Date: Sun, 8 Dec 2019 23:55:58 -0500

The Axiom Sane compiler is being "shaped by the hammer
blows of reality", to coin a phrase.

There are many goals. One of the primary goals is creating a
compiler that can be understood, maintained, and modified.

So the latest changes involved adding multiple index files.
These are documentation (links to where terms are mentioned
in the text), code (links to the implementation of things),
error (links to where errors are defined), signatures (links to
the signatures of lisp functions), figures (links to figures),
and separate category, domain, and package indexes.

The tikz package is now used to create "railroad diagrams"
of syntax (ala, the PASCAL report). The implementation of
those diagrams follows immediately. Collectively these will
eventually define at least the syntax of the language. In the
ideal, changing the diagram would change the code but I'm
not that clever.

Reality shows up with the curent constraint that the
compiler should accept the current Spad language as
closely as possible. Of course, plans are to include new
constructs (e.g. hypothesis, axiom, specification, etc)
but these are being postponed until "syntax complete".

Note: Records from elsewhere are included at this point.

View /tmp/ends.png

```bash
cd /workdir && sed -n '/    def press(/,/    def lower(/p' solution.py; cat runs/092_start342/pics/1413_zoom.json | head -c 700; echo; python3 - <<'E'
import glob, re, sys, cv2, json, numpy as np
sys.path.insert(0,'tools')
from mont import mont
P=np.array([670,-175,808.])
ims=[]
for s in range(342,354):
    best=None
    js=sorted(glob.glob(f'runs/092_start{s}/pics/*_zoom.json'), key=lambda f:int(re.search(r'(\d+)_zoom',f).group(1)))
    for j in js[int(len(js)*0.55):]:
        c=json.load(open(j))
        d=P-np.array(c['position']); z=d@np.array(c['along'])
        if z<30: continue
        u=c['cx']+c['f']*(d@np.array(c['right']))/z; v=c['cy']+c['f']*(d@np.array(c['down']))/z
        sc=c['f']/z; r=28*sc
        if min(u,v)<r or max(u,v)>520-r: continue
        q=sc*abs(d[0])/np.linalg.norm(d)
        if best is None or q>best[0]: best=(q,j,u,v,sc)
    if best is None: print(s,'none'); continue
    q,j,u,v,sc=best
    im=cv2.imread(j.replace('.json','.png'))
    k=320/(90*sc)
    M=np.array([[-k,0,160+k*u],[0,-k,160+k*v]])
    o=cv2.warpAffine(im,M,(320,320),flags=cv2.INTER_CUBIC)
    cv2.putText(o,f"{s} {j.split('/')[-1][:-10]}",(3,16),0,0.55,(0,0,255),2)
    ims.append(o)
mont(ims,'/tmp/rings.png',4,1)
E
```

All parse information is stored in a parse object, which
is a CLOS object (and therefore a Common Lisp type)
Fields within the parse object, e.g. variables are also
CLOS objects (and therefore a Common Lisp type).
It's types all the way down.

These types are being used as 'signatures' for the
lisp functions. The goal is to be able to type-check the
compiler implementation as well as the Sane language.

The parser is designed to "wrap around" so that the
user-level output of a parse should be the user-level
input (albeit in a 'canonical" form). This "mirror effect"
should make it easy to see that the parser properly
parsed the user input.

The parser is "first class" so it will be available at
runtime as a domain allowing Spad code to construct
Spad code.

One plan, not near implementation, is to "unify" some
CLOS types with the Axiom types (e.g. String). How
this will happen is still in the land of design. This would
"ground" Spad in lisp, making them co-equal.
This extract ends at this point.